5. Completely online
Students already do everything online, it is time their learning materials followed suit. Modern business simulation games are entirely web-based and make it easy for both students and teachers to access from anywhere in the world. With multitude of universities offering blended or completely online classes to people around the world, it is easy to see how the convenience of such accessibility would be of importance to the new generation of learners.
6. Big picture thinking
A common complaint of students is that while they learn a lot about individual business topics in separate courses, there is little to no possibility for them to connect these interdependent subjects in any meaningful way. Business simulations are designed to help the holistic understanding of various business disciplines by putting teams in charge of all relevant company functions including production, marketing, logistics, finance etc., allowing learners to see the relationship between departments, and how decisions within them affect bottom line performance.
In summary, using business simulations in your course will:
- Give you the ability to better illustrate theoretical business concepts
- Increase student engagement and enjoyment
- Improve student knowledge retention, decision making and teamwork skills
- Allow you to run all of your simulation based courses online in any format (classroom, blended, online)

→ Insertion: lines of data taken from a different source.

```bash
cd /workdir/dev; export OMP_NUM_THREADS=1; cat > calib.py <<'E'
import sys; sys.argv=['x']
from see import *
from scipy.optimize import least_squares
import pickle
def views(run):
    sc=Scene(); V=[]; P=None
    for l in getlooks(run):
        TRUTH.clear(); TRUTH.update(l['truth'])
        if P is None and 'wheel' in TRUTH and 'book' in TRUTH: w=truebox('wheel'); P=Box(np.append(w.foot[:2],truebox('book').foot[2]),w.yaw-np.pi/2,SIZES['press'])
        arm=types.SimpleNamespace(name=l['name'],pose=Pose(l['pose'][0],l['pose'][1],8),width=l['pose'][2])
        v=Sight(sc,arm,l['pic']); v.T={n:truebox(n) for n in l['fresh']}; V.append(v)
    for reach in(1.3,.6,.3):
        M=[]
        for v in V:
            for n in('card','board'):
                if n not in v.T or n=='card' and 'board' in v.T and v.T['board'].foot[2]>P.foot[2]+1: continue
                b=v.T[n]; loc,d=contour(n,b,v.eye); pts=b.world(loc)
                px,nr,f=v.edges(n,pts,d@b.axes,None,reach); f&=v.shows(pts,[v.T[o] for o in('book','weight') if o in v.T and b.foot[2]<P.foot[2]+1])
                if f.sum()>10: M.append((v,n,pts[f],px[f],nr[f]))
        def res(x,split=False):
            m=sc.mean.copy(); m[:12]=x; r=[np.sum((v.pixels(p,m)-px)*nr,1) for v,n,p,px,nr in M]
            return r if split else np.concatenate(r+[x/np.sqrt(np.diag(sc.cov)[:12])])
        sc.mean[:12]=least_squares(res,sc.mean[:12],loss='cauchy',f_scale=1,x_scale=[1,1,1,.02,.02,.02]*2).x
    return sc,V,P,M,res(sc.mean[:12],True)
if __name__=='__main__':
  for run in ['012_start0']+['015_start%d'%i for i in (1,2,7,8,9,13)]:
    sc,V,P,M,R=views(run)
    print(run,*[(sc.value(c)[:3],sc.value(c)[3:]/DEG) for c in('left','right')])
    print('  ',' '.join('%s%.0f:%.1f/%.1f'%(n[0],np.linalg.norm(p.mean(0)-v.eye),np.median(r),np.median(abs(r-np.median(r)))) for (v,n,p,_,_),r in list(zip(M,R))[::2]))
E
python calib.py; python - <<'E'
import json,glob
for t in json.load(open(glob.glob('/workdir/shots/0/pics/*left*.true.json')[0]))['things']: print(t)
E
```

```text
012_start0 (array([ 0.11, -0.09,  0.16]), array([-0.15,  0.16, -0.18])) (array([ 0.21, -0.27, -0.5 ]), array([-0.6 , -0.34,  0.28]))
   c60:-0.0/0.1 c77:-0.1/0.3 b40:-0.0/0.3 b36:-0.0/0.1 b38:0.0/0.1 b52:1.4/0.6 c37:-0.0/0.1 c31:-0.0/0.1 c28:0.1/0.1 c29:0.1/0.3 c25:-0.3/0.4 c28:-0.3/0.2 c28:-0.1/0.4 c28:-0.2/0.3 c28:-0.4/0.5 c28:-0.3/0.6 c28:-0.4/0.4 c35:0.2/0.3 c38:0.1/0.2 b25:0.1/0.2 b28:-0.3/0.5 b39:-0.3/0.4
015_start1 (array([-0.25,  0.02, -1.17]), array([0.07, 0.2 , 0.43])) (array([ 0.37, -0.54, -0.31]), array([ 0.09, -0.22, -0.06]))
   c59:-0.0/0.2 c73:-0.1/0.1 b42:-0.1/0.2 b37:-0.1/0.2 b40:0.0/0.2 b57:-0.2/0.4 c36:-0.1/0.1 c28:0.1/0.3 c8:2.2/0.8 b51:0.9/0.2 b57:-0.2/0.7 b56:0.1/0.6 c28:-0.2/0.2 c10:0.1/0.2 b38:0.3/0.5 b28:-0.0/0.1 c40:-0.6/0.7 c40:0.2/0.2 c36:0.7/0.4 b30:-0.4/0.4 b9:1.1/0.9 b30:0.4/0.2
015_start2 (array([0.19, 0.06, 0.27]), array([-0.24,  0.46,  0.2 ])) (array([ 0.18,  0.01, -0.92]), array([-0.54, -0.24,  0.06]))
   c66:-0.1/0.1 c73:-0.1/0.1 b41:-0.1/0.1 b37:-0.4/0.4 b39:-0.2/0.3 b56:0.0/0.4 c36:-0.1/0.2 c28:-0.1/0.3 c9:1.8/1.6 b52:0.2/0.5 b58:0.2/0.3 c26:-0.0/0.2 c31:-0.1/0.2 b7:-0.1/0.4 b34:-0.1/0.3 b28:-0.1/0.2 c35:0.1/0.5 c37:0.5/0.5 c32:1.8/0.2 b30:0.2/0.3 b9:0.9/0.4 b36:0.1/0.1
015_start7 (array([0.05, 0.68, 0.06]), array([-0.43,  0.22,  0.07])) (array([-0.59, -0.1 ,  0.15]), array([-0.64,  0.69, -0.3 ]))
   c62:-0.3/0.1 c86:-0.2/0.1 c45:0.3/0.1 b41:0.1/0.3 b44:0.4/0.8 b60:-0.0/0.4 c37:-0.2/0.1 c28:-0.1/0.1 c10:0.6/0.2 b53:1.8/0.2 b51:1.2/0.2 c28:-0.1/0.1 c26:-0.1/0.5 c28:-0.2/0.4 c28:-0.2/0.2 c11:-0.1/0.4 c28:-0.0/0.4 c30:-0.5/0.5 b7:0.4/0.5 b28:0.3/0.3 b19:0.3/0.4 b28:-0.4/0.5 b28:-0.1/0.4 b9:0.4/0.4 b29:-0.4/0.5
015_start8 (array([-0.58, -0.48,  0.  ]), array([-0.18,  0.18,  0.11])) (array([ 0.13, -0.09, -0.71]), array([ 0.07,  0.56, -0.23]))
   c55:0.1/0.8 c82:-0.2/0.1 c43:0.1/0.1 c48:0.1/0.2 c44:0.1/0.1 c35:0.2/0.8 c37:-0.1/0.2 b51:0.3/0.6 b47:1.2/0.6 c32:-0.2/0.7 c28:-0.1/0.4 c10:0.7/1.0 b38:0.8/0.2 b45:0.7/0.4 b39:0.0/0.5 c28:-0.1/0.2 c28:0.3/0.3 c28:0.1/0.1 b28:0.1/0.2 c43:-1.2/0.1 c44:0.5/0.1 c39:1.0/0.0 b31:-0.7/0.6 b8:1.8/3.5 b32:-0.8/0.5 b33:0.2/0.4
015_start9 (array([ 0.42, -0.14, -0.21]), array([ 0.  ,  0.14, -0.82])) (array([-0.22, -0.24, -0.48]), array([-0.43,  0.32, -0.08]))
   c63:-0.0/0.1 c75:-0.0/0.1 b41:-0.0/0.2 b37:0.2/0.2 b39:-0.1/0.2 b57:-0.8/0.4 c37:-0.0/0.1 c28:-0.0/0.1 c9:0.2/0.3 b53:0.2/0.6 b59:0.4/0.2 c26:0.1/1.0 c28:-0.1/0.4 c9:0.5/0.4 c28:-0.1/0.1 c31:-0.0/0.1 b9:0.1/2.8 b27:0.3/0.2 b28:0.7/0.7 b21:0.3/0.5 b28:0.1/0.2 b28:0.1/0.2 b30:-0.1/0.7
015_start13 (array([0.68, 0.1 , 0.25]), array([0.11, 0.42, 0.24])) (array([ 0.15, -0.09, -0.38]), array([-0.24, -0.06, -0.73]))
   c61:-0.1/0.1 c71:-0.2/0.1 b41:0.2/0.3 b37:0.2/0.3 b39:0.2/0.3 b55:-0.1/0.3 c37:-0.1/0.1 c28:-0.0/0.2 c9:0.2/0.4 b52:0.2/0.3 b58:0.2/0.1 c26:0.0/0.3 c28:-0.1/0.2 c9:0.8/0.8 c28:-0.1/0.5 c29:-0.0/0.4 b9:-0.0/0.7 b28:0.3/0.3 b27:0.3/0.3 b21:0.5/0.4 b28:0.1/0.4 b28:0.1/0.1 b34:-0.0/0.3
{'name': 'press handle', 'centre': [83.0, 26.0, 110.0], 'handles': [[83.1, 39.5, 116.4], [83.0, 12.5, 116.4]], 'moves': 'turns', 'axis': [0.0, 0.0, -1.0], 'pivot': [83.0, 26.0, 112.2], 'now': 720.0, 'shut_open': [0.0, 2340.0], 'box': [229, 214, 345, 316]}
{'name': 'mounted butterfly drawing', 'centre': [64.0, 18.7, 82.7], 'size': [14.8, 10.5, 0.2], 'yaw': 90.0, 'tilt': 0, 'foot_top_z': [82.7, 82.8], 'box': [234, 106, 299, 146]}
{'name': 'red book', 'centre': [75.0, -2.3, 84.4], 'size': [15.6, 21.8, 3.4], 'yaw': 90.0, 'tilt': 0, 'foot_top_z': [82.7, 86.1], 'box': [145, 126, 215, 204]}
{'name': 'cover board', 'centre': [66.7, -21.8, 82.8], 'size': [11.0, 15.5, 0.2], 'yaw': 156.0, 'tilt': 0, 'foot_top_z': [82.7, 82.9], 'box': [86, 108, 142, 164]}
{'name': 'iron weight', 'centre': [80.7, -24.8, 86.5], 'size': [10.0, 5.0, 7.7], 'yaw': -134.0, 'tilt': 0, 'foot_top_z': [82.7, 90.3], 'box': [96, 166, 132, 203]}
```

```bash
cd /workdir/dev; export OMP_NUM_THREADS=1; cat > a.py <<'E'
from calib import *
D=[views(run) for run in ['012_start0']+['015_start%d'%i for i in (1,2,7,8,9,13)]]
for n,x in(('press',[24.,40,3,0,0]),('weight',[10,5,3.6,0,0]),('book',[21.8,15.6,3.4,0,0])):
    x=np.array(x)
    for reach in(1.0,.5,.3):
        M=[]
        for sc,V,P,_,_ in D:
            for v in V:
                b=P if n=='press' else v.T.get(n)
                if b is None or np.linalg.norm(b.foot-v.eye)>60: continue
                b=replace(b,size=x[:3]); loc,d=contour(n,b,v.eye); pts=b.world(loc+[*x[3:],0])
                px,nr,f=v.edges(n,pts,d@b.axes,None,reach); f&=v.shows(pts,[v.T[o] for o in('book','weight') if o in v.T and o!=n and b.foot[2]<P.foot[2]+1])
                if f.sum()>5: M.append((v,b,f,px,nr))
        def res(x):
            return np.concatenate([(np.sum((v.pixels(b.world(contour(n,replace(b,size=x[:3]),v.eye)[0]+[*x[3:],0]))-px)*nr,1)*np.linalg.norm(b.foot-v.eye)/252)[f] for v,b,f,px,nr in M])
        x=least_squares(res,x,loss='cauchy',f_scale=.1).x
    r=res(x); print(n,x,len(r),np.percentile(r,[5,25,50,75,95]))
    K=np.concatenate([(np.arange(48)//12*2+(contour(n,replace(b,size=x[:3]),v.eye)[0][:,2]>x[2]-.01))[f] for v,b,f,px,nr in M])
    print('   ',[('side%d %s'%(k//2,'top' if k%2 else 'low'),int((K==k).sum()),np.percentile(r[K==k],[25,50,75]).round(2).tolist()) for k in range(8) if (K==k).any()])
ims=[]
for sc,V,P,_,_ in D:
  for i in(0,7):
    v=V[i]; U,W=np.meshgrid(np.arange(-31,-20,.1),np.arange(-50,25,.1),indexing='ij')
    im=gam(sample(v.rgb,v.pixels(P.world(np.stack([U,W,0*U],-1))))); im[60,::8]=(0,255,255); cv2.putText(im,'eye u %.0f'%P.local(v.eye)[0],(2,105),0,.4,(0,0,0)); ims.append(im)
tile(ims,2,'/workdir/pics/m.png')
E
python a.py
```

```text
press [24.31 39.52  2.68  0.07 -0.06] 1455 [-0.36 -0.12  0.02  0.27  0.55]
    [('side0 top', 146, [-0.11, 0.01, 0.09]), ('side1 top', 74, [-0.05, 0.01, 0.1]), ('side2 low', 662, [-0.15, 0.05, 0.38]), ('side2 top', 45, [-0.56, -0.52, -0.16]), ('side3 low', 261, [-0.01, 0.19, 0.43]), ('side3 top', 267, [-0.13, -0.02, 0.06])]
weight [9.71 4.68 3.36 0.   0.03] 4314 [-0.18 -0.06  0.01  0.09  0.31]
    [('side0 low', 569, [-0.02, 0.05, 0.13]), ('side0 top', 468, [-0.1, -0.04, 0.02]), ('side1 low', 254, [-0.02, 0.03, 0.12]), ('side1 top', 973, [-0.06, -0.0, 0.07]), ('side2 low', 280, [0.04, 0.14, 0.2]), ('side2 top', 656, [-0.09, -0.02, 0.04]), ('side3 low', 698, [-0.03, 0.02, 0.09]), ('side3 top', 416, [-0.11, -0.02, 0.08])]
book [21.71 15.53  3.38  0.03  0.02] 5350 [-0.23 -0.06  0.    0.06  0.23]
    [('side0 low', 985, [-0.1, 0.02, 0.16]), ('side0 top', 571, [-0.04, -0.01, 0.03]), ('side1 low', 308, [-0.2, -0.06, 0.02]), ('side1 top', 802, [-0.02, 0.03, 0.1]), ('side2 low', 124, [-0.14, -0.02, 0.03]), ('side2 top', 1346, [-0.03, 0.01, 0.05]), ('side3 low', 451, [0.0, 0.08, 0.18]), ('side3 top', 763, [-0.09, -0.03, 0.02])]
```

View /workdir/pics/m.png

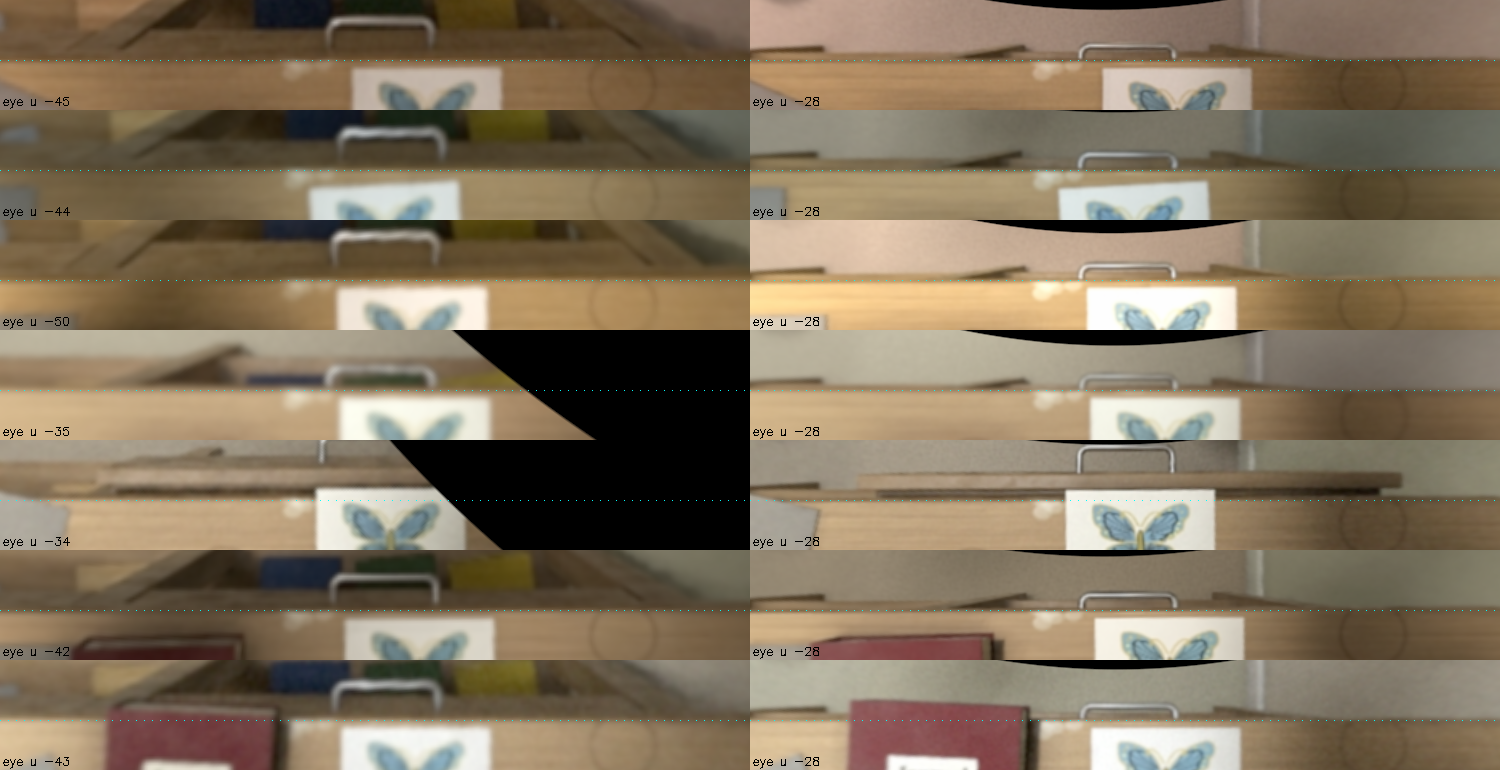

- Give you a powerful tool to test the hands on skills and strategic thinking of students
"As someone with no marketing background, I found the Cesim SimBrand marketing simulation a very useful tool. The most important thing for me was that it gave me some ´experience´ on which to hang the marketing knowledge from the lectures. For example, when discussing advertising and distribution channels I could think about how the theory affected SimBrand. Being able to apply the material to my new ´experience´ allowed me to understand more of the subtleties than I otherwise would have been able to", says Louise Elliot, MBA, University of Leeds, UK.